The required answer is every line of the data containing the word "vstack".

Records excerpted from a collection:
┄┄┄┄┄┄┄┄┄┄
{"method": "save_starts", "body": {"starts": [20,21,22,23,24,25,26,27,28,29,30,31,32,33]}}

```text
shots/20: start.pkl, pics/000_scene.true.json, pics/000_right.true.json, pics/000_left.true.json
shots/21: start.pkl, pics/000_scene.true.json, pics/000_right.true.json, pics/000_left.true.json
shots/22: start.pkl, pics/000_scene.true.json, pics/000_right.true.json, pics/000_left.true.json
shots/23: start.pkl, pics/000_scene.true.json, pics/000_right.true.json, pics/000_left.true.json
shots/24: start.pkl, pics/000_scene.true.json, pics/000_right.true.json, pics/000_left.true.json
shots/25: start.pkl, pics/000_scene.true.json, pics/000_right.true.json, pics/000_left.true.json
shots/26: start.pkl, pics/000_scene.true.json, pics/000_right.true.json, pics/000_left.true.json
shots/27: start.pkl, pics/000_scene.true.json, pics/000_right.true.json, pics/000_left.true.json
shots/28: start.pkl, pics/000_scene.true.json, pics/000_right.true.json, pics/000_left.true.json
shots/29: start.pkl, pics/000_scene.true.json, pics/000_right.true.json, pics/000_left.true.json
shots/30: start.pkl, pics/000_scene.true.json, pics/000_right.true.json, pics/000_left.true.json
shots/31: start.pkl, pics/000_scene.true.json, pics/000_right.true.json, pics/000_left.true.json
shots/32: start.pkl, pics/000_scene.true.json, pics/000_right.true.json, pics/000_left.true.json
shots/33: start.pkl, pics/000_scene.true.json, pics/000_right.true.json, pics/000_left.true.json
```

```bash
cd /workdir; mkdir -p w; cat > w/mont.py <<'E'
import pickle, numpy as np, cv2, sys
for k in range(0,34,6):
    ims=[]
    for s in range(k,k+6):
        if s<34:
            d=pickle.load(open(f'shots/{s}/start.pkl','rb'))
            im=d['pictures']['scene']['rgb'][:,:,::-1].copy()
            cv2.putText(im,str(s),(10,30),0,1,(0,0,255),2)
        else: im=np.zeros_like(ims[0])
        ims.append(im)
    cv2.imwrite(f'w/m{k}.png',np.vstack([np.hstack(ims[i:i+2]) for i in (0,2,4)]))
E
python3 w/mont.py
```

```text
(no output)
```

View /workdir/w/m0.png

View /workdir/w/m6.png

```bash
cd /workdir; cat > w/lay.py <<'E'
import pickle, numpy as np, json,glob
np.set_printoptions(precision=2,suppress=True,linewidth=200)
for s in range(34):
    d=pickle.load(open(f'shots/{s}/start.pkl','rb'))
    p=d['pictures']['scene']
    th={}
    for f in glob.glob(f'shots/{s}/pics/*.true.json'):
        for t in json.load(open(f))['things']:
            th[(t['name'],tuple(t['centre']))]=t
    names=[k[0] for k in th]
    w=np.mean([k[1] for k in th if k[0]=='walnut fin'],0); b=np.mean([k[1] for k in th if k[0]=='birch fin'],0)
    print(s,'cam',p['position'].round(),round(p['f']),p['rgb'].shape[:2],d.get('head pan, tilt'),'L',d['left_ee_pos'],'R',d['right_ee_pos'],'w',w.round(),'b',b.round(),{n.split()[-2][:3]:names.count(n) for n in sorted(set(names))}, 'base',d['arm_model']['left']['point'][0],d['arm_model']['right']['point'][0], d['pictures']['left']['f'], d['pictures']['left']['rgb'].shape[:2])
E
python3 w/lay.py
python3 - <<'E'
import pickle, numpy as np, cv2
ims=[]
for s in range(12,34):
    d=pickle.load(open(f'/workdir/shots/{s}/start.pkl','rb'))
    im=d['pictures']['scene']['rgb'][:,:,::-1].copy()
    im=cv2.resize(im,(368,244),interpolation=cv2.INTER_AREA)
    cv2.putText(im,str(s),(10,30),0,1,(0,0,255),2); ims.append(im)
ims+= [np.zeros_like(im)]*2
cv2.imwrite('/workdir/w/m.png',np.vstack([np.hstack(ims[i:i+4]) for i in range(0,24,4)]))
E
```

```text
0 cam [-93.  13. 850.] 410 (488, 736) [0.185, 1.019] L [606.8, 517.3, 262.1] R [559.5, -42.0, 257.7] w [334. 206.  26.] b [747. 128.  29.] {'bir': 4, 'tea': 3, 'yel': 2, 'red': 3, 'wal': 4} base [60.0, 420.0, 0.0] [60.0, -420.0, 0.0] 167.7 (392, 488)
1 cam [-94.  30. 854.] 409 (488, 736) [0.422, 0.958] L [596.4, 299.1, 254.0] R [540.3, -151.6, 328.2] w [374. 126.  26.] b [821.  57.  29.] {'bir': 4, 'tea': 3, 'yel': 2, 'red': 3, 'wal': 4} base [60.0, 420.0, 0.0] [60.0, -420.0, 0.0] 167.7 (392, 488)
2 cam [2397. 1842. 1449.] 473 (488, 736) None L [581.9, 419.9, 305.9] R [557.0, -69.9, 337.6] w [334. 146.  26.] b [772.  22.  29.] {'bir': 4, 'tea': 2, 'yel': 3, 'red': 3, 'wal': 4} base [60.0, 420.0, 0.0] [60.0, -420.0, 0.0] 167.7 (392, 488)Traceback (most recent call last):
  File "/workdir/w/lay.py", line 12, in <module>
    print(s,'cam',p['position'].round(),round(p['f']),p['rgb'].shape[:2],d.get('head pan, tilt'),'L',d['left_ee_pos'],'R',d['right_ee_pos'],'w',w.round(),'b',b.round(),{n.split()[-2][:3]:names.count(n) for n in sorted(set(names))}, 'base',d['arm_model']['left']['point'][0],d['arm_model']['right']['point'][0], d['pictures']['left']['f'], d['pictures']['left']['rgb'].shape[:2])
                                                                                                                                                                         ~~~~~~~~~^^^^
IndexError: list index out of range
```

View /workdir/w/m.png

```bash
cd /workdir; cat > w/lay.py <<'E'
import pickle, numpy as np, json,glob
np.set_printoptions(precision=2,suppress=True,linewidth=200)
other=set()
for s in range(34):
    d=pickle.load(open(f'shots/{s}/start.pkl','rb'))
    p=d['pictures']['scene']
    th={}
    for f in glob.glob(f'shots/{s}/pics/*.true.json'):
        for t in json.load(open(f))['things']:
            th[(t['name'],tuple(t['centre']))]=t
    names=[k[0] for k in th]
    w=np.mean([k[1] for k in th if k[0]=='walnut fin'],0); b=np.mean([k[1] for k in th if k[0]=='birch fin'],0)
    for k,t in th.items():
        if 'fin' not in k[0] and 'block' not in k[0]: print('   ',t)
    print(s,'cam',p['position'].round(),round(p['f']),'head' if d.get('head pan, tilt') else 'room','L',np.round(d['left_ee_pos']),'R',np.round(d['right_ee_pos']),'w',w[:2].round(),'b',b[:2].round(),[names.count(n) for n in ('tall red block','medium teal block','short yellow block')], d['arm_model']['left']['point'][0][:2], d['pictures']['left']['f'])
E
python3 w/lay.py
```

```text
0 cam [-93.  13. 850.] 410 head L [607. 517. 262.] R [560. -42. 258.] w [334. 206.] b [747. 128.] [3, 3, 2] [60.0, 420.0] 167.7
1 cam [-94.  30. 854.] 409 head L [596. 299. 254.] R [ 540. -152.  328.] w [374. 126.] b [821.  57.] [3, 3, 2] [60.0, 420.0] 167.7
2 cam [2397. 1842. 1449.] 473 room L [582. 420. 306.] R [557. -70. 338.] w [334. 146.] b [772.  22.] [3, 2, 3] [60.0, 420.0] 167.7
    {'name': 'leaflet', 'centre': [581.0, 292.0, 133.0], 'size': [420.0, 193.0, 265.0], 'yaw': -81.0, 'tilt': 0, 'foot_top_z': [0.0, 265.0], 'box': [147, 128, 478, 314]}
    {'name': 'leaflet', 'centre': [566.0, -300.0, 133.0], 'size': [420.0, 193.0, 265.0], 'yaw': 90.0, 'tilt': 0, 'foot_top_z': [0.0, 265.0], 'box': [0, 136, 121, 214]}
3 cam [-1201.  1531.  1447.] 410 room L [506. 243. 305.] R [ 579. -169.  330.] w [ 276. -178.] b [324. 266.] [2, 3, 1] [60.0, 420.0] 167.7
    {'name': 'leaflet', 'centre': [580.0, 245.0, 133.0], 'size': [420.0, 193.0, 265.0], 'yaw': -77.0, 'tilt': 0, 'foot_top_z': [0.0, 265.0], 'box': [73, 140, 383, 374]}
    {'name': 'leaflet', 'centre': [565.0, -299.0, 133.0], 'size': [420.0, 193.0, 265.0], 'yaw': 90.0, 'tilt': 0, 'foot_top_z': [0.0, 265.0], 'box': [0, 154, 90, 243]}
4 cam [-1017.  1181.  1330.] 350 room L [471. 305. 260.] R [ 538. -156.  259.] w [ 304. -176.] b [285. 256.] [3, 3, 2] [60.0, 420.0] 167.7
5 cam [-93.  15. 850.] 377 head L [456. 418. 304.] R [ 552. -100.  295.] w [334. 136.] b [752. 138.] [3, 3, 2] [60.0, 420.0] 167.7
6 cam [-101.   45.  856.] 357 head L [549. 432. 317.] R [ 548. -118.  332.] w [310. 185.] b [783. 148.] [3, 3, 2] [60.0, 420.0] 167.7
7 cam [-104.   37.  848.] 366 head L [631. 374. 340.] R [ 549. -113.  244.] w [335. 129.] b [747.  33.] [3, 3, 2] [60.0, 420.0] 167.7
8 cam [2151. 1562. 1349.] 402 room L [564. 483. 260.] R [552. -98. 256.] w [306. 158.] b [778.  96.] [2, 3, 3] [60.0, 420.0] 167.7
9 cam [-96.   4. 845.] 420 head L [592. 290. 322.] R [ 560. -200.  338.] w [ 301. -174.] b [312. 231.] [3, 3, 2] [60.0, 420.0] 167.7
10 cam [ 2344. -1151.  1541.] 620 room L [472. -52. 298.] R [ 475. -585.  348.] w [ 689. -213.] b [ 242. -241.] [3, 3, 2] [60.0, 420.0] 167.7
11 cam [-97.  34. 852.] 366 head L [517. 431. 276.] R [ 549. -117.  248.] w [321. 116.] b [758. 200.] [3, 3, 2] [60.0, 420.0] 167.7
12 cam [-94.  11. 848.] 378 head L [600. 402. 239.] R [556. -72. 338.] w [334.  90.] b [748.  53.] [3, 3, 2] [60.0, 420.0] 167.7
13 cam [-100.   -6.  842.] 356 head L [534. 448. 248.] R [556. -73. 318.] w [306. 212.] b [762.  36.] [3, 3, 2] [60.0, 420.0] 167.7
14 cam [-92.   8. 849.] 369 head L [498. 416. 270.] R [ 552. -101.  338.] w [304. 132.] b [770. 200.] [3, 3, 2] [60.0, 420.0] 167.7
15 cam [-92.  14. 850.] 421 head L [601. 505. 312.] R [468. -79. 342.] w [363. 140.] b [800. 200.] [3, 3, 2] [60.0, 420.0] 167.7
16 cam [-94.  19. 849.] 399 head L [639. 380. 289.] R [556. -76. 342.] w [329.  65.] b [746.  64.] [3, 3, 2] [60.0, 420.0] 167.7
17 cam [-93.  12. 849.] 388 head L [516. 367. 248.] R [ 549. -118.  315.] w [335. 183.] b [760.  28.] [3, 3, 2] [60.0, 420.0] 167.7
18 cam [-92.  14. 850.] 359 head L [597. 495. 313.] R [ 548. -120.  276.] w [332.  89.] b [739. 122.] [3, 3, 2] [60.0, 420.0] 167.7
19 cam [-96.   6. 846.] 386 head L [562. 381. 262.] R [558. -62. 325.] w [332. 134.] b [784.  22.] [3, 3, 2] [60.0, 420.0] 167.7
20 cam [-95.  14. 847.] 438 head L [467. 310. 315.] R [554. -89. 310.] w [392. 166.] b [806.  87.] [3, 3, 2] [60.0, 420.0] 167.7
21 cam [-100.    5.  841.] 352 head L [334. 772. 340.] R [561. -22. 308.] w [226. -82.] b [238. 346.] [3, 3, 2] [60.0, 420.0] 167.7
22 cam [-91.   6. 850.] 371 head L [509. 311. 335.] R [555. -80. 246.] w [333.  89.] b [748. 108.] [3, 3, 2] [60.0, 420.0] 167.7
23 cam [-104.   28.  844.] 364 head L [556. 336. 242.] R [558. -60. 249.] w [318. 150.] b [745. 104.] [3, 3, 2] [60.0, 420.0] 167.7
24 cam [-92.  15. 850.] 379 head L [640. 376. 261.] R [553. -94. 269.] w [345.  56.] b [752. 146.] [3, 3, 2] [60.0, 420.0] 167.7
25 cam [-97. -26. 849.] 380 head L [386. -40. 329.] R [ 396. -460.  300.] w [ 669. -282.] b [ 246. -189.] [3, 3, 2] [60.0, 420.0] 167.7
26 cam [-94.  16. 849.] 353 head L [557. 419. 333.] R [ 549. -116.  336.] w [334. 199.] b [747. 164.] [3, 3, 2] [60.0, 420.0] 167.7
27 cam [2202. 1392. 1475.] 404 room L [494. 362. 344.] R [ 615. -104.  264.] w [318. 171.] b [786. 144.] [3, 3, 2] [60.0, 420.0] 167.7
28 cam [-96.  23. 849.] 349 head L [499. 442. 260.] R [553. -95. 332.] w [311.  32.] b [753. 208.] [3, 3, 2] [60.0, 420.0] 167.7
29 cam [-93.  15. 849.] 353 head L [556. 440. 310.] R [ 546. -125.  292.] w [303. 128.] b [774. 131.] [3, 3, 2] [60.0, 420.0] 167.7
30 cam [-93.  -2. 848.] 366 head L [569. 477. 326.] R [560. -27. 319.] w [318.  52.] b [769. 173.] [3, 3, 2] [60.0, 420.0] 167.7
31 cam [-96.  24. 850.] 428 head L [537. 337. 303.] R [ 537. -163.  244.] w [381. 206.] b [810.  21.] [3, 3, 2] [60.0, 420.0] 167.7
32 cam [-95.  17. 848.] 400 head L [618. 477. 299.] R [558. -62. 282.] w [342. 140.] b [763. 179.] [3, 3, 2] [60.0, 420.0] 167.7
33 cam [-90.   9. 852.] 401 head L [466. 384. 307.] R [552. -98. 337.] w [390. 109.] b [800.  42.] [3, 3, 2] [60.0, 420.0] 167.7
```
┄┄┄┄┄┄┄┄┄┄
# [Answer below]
    cv2.imwrite(f'w/m{k}.png',np.vstack([np.hstack(ims[i:i+2]) for i in (0,2,4)]))
cv2.imwrite('/workdir/w/m.png',np.vstack([np.hstack(ims[i:i+4]) for i in range(0,24,4)]))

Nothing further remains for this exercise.